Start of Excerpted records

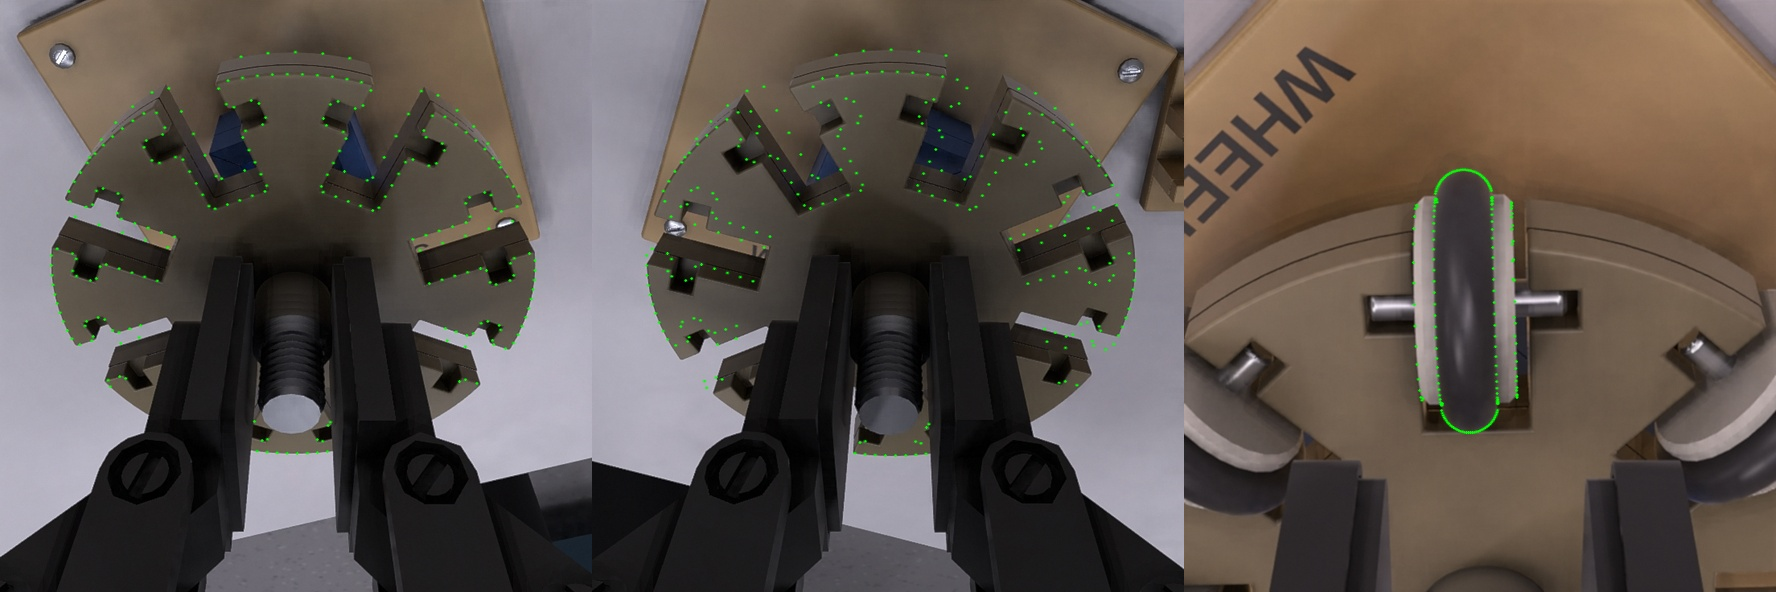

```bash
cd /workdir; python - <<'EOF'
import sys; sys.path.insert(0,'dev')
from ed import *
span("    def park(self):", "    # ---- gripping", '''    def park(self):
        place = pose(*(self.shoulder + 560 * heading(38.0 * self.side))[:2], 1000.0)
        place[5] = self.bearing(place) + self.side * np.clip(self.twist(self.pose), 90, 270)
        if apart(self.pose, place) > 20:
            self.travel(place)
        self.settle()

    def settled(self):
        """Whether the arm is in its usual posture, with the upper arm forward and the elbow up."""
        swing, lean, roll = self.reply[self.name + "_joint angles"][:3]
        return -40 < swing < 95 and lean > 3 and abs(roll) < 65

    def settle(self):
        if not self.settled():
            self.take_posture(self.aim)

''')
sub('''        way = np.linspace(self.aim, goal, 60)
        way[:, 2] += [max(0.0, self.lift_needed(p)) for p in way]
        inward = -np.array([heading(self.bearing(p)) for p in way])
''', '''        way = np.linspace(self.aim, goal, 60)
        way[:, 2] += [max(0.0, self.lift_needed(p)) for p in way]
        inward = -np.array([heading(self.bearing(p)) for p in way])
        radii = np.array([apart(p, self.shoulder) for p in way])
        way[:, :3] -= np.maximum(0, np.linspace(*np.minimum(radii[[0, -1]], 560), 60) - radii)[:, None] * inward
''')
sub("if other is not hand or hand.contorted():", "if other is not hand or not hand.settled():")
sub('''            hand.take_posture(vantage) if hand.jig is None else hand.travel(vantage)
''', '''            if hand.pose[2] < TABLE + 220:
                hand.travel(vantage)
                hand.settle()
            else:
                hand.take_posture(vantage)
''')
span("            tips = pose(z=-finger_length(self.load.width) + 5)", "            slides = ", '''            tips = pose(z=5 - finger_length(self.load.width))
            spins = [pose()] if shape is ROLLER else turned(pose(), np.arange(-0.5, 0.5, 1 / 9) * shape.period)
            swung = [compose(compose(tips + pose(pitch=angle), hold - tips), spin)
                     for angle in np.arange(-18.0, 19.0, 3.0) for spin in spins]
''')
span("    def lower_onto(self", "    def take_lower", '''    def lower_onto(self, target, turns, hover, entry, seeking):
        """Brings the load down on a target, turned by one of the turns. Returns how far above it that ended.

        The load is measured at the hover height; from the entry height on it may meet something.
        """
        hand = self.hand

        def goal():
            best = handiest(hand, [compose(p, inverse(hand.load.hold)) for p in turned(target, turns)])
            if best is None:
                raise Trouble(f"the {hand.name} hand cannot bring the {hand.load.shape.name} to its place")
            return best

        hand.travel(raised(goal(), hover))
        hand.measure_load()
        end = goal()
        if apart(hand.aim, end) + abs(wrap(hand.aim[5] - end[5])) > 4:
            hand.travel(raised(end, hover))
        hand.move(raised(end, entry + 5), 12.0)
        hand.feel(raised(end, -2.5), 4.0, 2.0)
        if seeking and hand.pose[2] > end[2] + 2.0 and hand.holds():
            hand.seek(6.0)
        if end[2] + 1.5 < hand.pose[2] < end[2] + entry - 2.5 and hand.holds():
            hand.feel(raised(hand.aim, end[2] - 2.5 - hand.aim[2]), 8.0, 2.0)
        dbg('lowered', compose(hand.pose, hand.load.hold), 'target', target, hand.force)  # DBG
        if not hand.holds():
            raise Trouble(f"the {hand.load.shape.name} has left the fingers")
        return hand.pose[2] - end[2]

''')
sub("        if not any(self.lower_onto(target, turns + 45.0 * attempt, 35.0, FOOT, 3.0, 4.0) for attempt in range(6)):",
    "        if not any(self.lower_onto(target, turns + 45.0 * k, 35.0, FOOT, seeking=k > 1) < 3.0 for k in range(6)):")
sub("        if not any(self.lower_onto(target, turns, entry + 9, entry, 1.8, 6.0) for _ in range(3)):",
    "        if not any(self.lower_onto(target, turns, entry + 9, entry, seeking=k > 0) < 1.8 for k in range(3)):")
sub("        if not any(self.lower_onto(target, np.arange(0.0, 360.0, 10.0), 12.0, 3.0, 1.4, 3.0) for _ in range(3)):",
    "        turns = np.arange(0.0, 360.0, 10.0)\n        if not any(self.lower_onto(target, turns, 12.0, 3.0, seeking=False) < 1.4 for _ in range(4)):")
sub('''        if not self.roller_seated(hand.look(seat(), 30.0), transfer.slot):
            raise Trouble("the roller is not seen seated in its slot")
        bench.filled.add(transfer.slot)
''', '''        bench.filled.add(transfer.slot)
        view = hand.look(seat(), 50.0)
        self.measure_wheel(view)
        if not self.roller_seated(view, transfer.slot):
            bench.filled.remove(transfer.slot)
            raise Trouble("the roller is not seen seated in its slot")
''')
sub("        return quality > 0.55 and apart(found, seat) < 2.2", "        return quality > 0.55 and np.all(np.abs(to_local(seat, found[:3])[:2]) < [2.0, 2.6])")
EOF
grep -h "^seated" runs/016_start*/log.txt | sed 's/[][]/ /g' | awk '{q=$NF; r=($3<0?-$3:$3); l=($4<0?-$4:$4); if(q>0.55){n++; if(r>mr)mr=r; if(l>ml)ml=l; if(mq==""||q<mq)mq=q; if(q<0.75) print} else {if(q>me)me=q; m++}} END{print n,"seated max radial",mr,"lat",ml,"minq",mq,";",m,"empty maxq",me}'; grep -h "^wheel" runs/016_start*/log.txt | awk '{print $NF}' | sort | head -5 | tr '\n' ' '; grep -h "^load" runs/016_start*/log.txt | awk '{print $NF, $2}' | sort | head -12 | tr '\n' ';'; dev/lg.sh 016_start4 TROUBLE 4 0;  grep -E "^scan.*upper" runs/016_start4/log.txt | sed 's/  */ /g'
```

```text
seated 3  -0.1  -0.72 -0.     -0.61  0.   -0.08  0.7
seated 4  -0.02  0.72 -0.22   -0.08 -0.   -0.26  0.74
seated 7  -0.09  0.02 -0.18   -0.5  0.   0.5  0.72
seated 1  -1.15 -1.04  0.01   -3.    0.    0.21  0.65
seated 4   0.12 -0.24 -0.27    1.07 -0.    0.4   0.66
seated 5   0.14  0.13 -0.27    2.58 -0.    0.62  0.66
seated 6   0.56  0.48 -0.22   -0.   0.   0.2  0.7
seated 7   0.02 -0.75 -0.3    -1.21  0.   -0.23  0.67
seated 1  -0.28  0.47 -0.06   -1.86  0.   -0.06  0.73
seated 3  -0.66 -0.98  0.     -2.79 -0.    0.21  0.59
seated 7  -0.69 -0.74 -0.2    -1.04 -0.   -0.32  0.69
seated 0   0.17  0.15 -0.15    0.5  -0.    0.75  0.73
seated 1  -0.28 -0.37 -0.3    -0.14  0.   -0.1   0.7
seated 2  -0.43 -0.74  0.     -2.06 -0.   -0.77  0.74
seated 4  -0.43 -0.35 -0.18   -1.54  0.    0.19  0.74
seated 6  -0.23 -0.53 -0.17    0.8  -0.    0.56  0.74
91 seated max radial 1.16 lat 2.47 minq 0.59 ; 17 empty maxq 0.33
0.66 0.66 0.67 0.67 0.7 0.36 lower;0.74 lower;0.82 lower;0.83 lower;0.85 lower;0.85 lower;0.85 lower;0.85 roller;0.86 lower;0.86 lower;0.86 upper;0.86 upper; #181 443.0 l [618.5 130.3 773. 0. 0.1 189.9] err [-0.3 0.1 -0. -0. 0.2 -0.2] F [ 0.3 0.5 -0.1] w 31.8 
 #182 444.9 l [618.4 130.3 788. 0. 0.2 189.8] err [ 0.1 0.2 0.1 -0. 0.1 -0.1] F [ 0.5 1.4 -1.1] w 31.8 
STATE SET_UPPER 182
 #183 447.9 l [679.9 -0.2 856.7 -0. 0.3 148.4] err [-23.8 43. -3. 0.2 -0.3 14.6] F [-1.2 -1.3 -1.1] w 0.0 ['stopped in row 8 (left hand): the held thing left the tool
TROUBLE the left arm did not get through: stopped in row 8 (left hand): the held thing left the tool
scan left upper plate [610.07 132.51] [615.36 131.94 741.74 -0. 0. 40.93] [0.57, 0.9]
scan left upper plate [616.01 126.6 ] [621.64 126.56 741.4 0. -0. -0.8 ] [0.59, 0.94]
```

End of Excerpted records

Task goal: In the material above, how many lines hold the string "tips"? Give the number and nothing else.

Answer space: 2